While the first conductive cloth 50 is formed by attaching the conductive thread 60 to the base cloth 64 in the illustrated embodiment, the first conductive cloth 50 may be a woven fabric using the conductive thread 60, like the second conductive cloth 52. On the other hand, the second conductive cloth 52 is a woven fabric using the conductive thread 60 in the illustrated embodiment, but may be formed by attaching the conductive thread 60 to the base cloth 64. However, it is desirable, in view of the electromagnetic wave absorption rate, or the like, that the ratio of the area occupied by the conductive thread 60 to the surface area of the first conductive cloth 50 is smaller than the ratio of the area occupied by the conductive thread 60 to the surface area of the second conductive cloth 52.

In the illustrated embodiment, the second conductive cloth 52 is used as the electromagnetic wave absorber, while the insulating cloth 54 is used as the spacer, and the electromagnetic wave absorber and the spacer are in the form of sheet-shaped members. However, electromagnetic wave absorbers and spacers having various shapes may be employed. However, it is desirable, in view of the arrangement that the operating switch 10 is inserted between the seat pad 56 and the seat cover 58, that the electromagnetic wave absorber and the spacer have a thin shape, and that they are in the form of sheets or thin films.

While the operating switch 10, 12 is inserted between the seat pad 56 and the seat cover 58 in the illustrated embodiment, the first conductive cloth 50 of the operating switch 10, 12 maybe arranged to be exposed to the surface of the vehicle seat 20. Namely, the conductive thread 60 may be used as a part of a seat cover located on a side face of the seat cushion 22, so that this part of the seat cover functions as a touch sensor.

Claims

1. An operating switch provided on a vehicle seat, comprising: a fabric electrode that includes a wire material that is able to carry electric current, and functions as a touch sensor that detects an input medium approaching or contacting with the fabric electrode;an electromagnetic wave absorber capable of absorbing electromagnetic wave; anda spacer that has an insulating property and is inserted between the fabric electrode and the electromagnetic wave absorber.

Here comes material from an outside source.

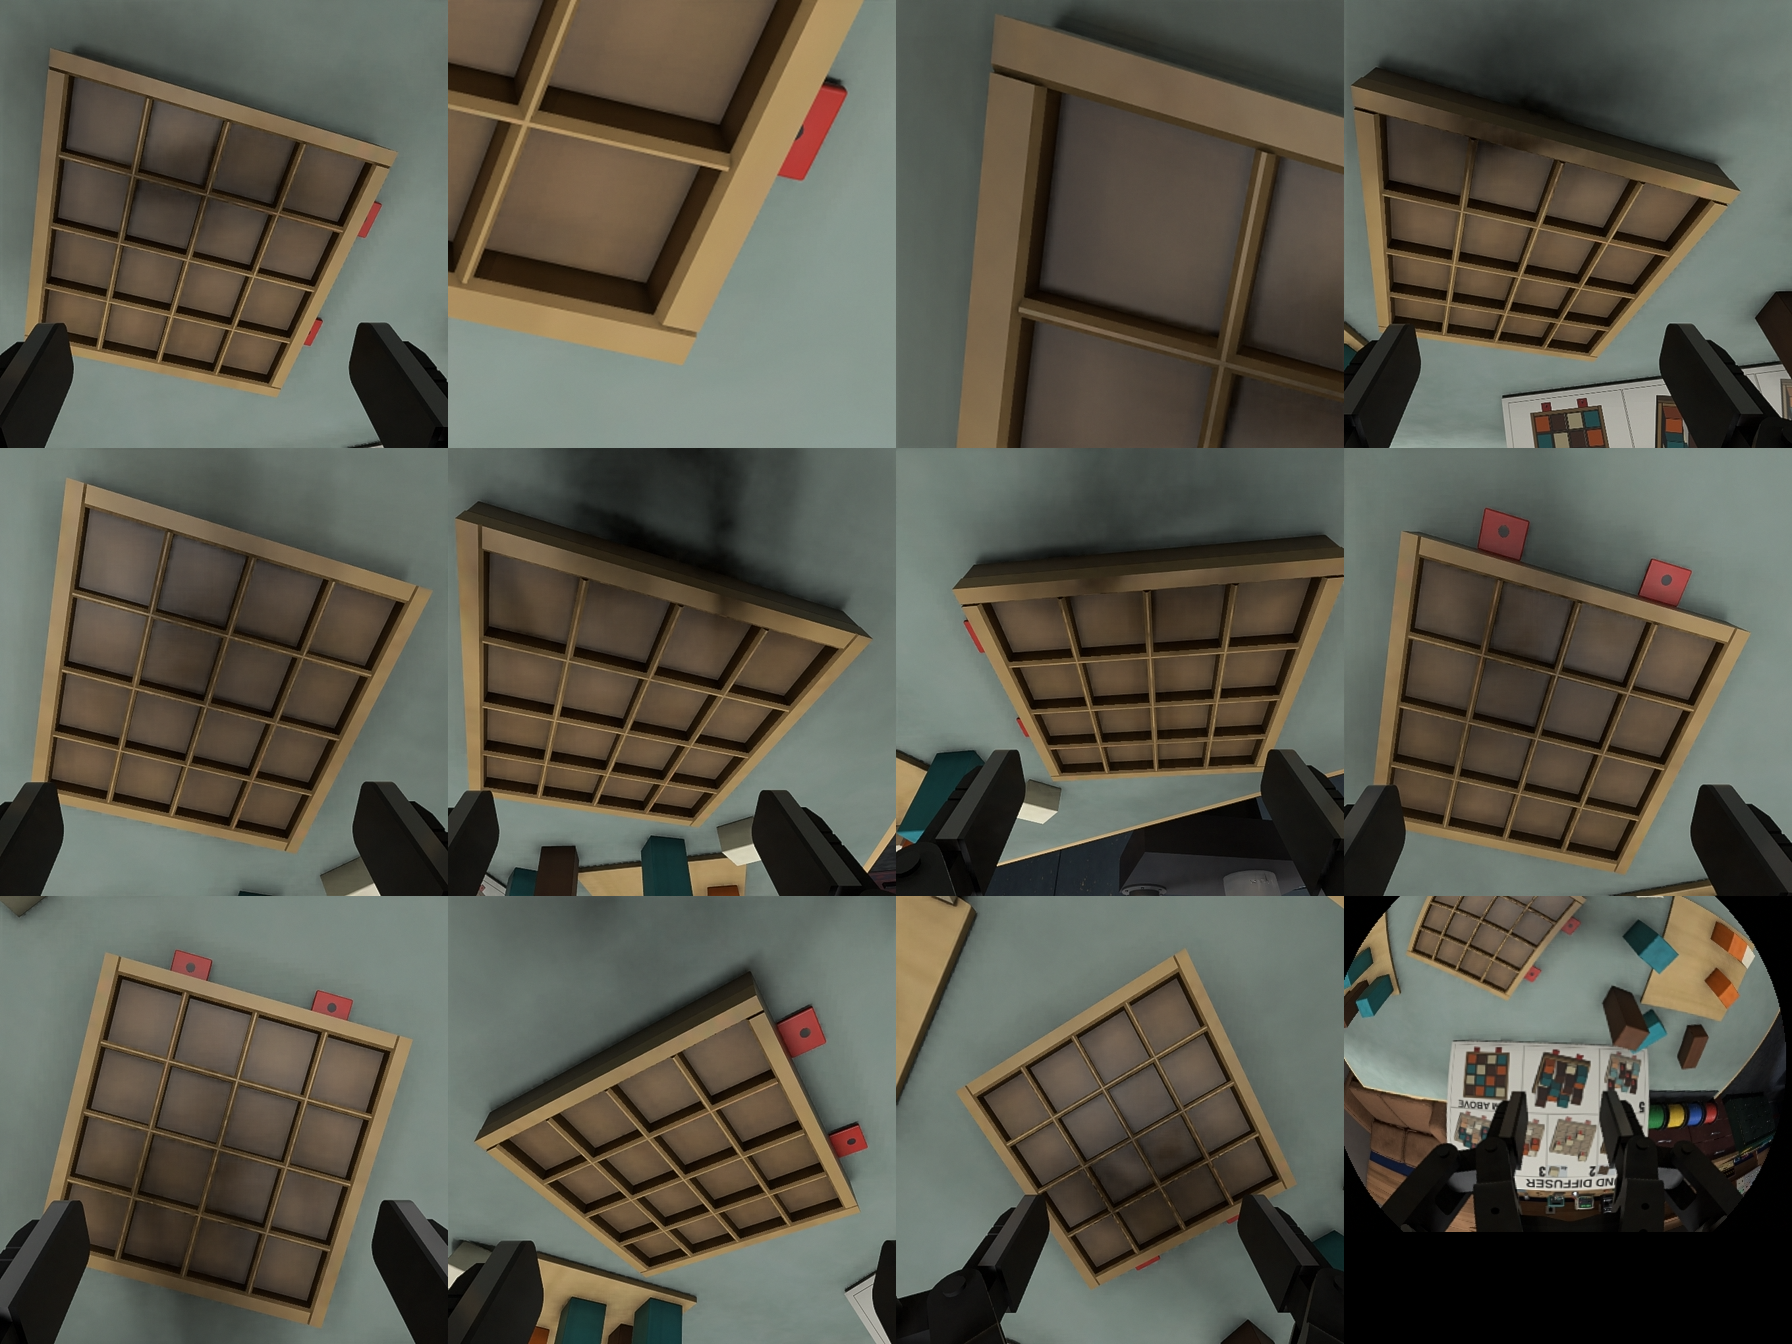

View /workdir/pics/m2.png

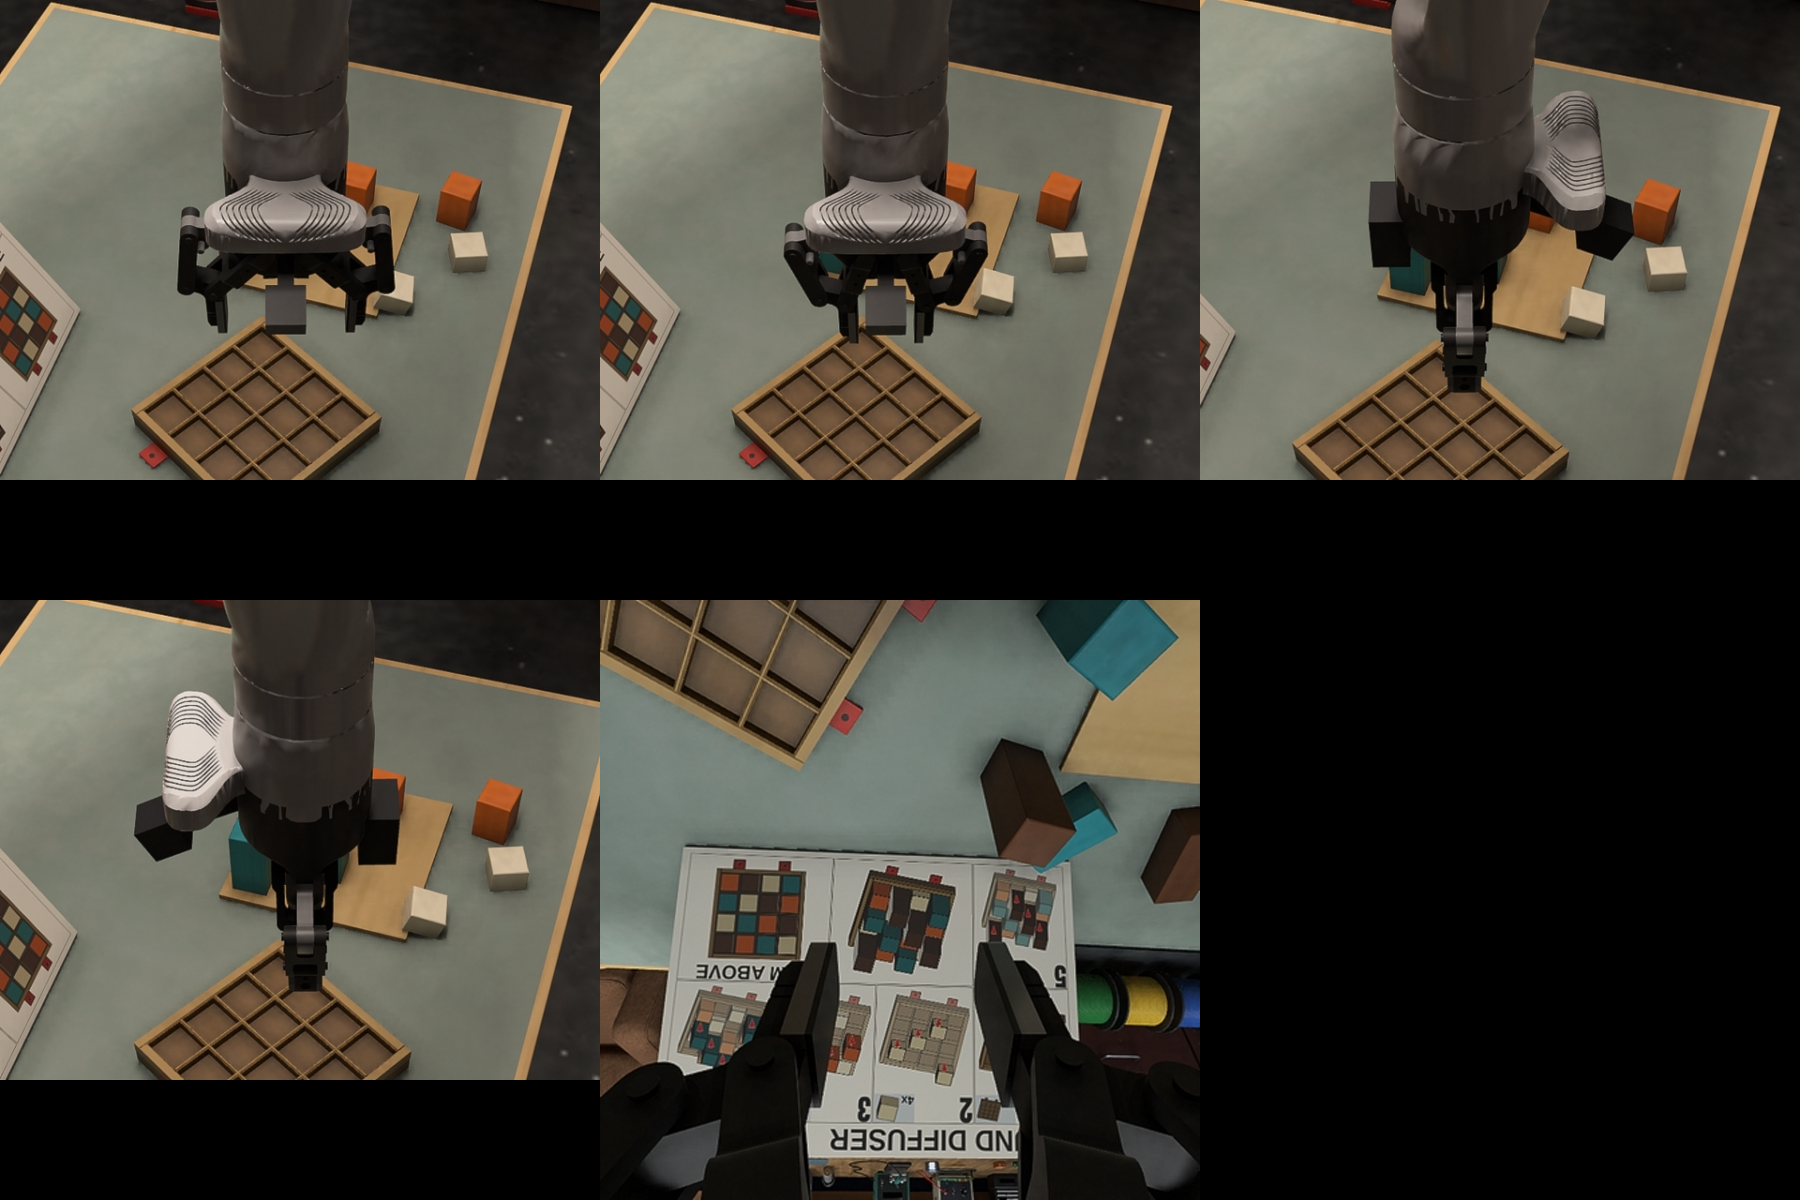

2. The operating switch according to claim 1, wherein each of the electromagnetic wave absorber and the spacer is a sheet-shaped member.

3. The operating switch according to claim 1, wherein: the electromagnetic wave absorber is a sheet-shaped member comprising a wire material that is able to carry electric current; anda ratio of an area occupied by the wire material that constitutes the fabric electrode, to a surface area of the fabric electrode, is smaller than a ratio of an area occupied by the wire material that constitutes the electromagnetic wave absorber, to a surface area of the electromagnetic wave absorber.